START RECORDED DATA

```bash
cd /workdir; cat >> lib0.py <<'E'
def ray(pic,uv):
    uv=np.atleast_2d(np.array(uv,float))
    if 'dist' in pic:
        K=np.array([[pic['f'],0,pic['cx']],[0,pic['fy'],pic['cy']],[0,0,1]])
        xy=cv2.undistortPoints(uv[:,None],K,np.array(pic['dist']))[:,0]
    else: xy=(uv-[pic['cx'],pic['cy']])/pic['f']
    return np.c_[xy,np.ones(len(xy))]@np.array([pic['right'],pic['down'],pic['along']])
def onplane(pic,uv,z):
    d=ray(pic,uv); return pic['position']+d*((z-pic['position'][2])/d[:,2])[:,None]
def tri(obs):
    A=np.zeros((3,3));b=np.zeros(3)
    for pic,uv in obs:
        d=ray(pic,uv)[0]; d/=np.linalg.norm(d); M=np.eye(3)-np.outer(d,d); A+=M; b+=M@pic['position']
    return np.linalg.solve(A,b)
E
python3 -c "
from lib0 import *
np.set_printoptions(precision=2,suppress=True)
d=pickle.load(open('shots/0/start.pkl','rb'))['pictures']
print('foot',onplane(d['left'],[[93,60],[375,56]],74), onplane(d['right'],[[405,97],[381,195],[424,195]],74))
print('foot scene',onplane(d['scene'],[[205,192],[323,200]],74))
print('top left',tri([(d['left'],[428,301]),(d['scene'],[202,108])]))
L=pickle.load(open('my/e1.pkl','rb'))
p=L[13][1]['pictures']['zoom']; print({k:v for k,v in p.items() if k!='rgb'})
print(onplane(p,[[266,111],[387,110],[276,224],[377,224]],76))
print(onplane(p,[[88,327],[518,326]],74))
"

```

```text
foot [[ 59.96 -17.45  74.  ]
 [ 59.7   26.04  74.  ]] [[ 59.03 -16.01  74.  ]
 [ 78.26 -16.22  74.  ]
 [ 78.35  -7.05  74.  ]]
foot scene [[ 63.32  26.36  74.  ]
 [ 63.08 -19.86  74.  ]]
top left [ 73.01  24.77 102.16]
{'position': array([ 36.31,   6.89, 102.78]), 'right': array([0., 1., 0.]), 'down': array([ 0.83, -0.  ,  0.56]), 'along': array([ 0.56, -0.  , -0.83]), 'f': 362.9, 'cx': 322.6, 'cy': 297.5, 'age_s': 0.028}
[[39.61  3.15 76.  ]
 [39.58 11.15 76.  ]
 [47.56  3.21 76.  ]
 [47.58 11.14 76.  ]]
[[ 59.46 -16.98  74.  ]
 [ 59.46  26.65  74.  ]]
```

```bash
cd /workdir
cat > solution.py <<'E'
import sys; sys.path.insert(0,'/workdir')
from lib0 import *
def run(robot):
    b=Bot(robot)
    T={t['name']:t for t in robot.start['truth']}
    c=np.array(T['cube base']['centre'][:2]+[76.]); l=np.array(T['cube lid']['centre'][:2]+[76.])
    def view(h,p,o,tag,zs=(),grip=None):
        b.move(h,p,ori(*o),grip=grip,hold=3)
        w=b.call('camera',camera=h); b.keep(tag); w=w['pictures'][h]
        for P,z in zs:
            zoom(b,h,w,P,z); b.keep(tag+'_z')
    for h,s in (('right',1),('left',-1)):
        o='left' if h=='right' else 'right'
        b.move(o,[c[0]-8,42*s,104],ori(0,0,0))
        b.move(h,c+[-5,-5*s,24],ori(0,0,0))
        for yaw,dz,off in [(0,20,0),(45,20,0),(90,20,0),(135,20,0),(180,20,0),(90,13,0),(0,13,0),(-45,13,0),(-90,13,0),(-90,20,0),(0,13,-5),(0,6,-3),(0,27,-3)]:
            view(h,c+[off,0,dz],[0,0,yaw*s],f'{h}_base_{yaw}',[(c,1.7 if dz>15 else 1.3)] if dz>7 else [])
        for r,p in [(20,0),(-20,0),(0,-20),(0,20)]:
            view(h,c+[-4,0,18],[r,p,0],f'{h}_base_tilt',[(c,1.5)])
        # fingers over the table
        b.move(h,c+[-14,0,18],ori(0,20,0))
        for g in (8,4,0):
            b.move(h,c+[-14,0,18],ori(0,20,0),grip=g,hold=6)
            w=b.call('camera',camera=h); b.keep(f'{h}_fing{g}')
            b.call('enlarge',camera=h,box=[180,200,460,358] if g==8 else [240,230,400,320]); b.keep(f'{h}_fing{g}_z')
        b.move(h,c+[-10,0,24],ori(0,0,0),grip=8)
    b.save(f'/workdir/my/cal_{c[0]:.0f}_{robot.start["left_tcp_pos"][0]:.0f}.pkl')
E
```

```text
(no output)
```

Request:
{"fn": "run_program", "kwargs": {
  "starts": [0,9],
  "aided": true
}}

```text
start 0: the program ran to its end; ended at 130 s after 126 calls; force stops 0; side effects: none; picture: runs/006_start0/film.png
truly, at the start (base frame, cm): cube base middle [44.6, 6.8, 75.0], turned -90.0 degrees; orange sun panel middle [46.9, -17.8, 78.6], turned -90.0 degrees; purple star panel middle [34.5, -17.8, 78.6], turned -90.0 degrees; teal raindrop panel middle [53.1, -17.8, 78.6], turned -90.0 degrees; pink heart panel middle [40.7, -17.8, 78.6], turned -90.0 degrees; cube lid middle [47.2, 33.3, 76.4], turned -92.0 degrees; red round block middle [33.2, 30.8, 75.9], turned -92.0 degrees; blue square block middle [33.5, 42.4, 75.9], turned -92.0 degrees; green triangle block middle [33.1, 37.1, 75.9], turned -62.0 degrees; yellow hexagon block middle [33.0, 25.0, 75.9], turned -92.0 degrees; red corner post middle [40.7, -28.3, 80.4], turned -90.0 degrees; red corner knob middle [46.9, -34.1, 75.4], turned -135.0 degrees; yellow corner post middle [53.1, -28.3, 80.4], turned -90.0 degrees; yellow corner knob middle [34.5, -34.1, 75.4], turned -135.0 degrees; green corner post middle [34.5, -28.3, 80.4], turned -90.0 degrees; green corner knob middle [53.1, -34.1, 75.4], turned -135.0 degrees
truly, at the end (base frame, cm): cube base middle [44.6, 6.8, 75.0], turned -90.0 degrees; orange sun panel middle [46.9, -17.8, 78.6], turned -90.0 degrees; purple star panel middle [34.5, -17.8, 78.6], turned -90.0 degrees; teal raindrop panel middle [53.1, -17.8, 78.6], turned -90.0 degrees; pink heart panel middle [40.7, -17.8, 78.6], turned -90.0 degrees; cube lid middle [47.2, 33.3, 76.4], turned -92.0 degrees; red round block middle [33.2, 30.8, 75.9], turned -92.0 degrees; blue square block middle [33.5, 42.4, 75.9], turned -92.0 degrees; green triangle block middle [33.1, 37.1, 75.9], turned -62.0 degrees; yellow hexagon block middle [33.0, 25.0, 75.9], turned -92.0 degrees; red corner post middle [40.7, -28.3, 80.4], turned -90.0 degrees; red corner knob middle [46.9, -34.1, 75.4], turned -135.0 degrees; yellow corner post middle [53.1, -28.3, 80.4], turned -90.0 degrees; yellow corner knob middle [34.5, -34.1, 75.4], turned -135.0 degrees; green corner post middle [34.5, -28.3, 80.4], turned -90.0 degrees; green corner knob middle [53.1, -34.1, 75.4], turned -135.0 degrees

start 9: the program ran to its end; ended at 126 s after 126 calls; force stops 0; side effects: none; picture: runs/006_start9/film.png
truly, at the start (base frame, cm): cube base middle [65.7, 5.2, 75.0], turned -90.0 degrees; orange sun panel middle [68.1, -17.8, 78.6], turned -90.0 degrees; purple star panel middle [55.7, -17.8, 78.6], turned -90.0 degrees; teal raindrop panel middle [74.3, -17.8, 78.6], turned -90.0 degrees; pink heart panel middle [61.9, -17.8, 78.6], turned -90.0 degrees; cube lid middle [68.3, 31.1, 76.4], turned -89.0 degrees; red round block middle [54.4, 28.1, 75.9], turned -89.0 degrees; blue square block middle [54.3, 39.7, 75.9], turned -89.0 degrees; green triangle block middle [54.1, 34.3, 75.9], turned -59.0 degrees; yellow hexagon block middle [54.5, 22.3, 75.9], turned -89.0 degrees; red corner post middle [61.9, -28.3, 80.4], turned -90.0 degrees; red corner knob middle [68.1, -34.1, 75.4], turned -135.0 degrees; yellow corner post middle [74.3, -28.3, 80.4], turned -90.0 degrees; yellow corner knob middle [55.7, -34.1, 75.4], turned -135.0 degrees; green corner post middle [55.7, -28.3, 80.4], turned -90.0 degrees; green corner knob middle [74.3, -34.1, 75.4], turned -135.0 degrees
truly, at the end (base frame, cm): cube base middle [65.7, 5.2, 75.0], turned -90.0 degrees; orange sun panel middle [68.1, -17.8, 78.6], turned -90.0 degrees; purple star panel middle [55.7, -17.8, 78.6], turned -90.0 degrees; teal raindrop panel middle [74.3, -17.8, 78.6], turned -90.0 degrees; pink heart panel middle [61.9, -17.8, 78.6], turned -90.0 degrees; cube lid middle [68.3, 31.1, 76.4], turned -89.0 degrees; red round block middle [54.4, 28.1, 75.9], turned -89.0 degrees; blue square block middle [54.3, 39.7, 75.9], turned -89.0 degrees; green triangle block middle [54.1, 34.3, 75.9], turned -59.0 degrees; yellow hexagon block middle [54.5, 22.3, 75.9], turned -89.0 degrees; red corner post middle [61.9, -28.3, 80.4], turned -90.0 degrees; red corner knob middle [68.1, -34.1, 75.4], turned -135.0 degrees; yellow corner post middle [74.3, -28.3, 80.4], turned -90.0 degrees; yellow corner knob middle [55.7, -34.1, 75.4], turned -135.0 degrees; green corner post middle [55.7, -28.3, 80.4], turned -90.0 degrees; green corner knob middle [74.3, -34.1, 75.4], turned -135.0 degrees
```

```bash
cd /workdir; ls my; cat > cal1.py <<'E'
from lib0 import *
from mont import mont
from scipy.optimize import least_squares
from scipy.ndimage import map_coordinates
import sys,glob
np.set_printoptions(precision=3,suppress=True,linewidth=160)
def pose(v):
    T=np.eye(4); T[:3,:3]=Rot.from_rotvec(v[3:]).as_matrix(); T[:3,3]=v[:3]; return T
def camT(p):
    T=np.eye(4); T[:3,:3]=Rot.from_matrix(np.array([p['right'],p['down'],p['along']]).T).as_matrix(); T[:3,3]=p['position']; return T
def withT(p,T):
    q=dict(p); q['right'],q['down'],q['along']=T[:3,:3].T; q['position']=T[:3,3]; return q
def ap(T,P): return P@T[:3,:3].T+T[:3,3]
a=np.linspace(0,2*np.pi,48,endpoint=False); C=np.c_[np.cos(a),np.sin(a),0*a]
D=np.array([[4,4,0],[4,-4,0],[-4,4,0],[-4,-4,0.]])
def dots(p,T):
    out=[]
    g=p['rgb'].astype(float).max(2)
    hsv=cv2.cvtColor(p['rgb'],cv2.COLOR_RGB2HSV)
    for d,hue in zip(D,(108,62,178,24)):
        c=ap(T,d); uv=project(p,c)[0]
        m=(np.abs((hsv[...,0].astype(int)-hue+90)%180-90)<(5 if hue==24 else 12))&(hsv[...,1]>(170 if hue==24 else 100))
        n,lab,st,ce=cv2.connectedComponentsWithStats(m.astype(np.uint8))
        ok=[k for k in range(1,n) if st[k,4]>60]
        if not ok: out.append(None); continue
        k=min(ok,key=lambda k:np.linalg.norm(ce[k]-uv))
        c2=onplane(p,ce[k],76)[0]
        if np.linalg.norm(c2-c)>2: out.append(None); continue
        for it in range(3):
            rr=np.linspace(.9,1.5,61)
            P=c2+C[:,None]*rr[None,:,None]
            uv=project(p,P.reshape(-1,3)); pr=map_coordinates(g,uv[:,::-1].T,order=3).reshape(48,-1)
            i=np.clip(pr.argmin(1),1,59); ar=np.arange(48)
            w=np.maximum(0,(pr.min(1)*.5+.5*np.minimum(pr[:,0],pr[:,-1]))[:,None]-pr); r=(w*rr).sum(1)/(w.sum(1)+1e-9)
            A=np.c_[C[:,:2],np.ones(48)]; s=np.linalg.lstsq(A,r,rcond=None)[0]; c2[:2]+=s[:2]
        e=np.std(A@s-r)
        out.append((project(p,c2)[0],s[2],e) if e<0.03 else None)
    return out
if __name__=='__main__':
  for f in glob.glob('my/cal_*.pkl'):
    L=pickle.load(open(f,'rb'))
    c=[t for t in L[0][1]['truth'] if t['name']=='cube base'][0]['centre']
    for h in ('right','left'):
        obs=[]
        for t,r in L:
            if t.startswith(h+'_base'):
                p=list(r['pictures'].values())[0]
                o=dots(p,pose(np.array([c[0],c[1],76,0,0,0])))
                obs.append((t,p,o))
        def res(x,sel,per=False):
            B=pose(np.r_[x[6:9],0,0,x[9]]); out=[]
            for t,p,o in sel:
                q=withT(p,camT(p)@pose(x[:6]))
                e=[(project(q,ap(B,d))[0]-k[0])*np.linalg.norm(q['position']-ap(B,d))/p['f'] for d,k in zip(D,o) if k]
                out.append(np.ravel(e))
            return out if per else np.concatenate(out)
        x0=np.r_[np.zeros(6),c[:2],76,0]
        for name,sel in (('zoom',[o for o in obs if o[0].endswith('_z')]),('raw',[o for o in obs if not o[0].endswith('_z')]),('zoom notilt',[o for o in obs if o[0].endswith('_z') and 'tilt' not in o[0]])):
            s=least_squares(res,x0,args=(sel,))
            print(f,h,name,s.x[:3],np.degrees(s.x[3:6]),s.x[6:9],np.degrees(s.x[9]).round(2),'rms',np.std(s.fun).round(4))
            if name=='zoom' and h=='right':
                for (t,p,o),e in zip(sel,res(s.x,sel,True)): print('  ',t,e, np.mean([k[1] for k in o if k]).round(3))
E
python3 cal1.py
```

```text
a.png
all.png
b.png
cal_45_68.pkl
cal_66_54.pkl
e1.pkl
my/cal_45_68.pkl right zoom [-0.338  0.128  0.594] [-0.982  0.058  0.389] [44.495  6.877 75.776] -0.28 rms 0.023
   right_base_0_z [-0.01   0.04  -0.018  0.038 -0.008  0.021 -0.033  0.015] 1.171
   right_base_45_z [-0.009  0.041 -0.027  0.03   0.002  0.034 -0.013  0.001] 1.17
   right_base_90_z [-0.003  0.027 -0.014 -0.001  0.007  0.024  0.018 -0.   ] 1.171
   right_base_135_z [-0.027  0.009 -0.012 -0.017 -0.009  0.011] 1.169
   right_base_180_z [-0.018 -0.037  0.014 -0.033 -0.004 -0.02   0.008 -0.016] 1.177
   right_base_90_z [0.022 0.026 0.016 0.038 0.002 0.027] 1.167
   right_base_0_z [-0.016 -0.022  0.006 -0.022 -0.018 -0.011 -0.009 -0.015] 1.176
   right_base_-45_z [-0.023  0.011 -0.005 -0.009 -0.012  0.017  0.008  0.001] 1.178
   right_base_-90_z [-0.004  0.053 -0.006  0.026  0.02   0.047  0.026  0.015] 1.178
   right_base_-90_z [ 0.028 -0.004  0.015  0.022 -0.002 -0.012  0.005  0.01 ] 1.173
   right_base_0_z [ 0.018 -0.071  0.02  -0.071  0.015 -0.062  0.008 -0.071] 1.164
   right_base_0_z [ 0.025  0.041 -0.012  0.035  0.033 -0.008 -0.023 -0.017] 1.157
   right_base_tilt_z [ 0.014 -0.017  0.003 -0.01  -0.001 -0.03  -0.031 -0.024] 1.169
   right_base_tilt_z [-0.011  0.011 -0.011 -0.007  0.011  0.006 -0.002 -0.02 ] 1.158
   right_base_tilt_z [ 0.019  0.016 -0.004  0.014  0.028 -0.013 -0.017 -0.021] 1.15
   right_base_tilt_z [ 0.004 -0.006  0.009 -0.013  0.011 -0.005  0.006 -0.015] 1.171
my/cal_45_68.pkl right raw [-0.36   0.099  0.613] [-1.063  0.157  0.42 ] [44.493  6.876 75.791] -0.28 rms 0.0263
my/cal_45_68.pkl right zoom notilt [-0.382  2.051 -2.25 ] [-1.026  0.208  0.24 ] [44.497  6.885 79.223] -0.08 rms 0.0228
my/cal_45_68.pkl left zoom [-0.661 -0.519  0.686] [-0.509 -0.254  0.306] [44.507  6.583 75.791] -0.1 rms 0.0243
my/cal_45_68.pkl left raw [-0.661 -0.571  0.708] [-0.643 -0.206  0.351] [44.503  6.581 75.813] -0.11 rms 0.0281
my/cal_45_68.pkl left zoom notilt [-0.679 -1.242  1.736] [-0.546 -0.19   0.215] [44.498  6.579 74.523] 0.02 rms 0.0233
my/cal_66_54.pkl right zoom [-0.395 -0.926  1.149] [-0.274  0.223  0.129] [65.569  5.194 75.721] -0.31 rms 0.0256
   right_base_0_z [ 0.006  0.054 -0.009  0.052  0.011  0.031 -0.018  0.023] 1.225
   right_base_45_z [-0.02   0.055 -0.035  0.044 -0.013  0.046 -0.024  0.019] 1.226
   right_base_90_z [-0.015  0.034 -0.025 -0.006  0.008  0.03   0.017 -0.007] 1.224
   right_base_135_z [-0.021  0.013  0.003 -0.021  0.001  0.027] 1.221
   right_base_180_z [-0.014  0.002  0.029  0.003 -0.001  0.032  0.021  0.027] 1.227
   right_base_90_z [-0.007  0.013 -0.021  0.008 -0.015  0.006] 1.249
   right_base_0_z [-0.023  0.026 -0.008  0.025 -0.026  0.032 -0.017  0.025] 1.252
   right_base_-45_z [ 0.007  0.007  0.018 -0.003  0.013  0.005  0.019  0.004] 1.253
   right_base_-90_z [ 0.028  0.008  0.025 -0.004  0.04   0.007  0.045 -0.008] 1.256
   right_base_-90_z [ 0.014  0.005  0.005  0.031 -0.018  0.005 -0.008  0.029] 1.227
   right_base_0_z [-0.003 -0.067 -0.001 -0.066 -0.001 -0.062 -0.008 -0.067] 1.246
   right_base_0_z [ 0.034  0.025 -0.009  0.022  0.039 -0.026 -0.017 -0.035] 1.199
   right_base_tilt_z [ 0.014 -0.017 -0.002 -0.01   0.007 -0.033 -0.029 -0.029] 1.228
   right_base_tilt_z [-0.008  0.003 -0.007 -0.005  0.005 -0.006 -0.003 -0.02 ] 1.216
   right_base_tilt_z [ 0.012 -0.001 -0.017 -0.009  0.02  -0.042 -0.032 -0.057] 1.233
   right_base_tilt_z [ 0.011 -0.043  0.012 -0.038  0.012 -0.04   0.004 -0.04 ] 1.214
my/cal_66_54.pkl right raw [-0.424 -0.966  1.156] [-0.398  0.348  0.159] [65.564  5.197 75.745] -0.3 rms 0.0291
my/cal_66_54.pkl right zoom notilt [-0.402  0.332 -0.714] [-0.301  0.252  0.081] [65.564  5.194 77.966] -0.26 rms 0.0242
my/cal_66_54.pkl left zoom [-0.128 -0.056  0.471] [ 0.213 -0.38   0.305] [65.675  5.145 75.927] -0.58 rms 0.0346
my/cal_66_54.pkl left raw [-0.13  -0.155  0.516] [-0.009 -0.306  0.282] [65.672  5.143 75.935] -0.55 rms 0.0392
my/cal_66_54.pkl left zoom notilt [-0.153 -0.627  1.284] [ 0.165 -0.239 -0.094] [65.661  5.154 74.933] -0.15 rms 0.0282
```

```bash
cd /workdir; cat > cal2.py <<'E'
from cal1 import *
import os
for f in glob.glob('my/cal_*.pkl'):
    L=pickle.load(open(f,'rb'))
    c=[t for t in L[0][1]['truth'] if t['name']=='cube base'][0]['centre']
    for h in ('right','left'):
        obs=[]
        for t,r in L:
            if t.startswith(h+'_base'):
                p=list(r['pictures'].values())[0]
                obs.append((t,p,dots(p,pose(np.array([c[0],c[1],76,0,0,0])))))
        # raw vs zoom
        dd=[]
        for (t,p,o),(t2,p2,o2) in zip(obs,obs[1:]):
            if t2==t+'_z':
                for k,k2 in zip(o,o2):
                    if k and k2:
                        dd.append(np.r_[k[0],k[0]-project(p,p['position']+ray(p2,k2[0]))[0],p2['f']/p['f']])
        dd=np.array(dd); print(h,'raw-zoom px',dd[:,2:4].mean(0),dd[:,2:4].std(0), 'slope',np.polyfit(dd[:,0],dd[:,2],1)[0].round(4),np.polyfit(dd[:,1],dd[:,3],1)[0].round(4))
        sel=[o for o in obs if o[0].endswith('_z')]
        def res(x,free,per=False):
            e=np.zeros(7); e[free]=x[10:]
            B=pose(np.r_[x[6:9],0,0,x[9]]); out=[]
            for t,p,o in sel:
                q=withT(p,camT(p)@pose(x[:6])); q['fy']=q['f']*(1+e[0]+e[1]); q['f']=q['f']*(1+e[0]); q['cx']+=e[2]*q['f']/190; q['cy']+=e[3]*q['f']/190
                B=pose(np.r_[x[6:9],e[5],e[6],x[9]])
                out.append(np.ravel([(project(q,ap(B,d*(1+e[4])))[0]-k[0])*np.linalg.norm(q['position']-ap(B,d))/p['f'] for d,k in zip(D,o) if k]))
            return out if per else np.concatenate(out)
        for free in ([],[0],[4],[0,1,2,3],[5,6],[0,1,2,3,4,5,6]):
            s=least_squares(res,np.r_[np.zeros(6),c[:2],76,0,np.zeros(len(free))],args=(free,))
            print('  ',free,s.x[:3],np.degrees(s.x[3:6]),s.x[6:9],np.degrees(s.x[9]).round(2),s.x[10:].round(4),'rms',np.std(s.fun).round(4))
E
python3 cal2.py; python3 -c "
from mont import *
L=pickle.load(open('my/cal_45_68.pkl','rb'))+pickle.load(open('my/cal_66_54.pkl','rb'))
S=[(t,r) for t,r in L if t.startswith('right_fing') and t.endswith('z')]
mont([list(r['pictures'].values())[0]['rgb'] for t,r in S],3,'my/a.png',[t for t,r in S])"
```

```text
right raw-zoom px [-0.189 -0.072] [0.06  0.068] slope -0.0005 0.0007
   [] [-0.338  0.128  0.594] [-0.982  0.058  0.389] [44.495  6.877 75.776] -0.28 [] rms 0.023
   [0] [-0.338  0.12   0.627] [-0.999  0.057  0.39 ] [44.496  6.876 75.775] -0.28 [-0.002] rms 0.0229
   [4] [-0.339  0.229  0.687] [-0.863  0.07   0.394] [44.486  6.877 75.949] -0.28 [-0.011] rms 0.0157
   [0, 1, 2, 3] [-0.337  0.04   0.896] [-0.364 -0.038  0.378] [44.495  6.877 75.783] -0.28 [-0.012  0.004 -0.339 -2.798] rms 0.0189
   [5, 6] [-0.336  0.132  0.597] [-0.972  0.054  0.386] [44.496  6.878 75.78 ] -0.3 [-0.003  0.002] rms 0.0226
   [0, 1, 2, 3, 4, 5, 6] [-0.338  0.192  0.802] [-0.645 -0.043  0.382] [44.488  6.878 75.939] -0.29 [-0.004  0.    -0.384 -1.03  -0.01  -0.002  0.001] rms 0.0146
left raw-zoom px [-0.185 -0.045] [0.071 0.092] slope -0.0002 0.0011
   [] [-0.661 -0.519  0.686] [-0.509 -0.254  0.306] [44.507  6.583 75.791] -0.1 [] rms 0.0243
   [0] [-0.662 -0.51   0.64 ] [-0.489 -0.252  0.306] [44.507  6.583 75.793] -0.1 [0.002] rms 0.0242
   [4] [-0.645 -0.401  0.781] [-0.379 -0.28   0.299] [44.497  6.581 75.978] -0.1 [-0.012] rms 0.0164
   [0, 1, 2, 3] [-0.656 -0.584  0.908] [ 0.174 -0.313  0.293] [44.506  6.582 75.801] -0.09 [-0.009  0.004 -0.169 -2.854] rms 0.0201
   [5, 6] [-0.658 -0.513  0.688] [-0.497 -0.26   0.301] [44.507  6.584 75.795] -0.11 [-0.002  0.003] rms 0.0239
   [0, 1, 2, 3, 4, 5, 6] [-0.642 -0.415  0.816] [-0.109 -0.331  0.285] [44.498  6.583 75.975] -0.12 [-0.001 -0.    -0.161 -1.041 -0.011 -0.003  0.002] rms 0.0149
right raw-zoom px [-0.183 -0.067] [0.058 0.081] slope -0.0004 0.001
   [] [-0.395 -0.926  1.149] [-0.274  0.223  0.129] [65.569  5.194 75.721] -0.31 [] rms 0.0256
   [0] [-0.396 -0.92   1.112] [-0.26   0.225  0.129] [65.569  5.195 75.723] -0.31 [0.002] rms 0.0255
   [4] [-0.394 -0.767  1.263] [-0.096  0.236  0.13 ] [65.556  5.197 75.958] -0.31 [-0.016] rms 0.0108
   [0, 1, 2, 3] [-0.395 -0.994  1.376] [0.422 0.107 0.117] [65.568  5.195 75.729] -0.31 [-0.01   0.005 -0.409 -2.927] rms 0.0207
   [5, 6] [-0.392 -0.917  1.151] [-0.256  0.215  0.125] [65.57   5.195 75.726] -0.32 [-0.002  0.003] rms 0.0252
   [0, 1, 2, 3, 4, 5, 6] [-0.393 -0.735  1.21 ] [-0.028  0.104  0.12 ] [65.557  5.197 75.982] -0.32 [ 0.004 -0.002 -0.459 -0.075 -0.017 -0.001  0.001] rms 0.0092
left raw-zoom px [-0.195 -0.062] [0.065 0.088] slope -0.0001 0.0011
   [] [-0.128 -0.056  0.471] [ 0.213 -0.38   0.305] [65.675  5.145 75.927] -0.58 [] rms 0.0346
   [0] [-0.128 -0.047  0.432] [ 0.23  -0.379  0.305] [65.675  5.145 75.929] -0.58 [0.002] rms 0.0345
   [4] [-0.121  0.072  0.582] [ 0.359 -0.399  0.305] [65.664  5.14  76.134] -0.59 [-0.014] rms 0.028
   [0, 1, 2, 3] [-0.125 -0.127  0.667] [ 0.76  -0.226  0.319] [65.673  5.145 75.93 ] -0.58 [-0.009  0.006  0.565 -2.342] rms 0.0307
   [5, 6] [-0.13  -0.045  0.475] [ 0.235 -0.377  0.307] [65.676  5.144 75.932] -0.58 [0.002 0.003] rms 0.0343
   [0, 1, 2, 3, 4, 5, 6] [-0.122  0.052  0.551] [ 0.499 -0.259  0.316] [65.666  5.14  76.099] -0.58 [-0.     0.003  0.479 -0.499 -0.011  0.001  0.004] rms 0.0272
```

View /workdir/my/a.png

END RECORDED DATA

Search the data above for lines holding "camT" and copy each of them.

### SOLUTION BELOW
def camT(p):
                q=withT(p,camT(p)@pose(x[:6]))
                q=withT(p,camT(p)@pose(x[:6])); q['fy']=q['f']*(1+e[0]+e[1]); q['f']=q['f']*(1+e[0]); q['cx']+=e[2]*q['f']/190; q['cy']+=e[3]*q['f']/190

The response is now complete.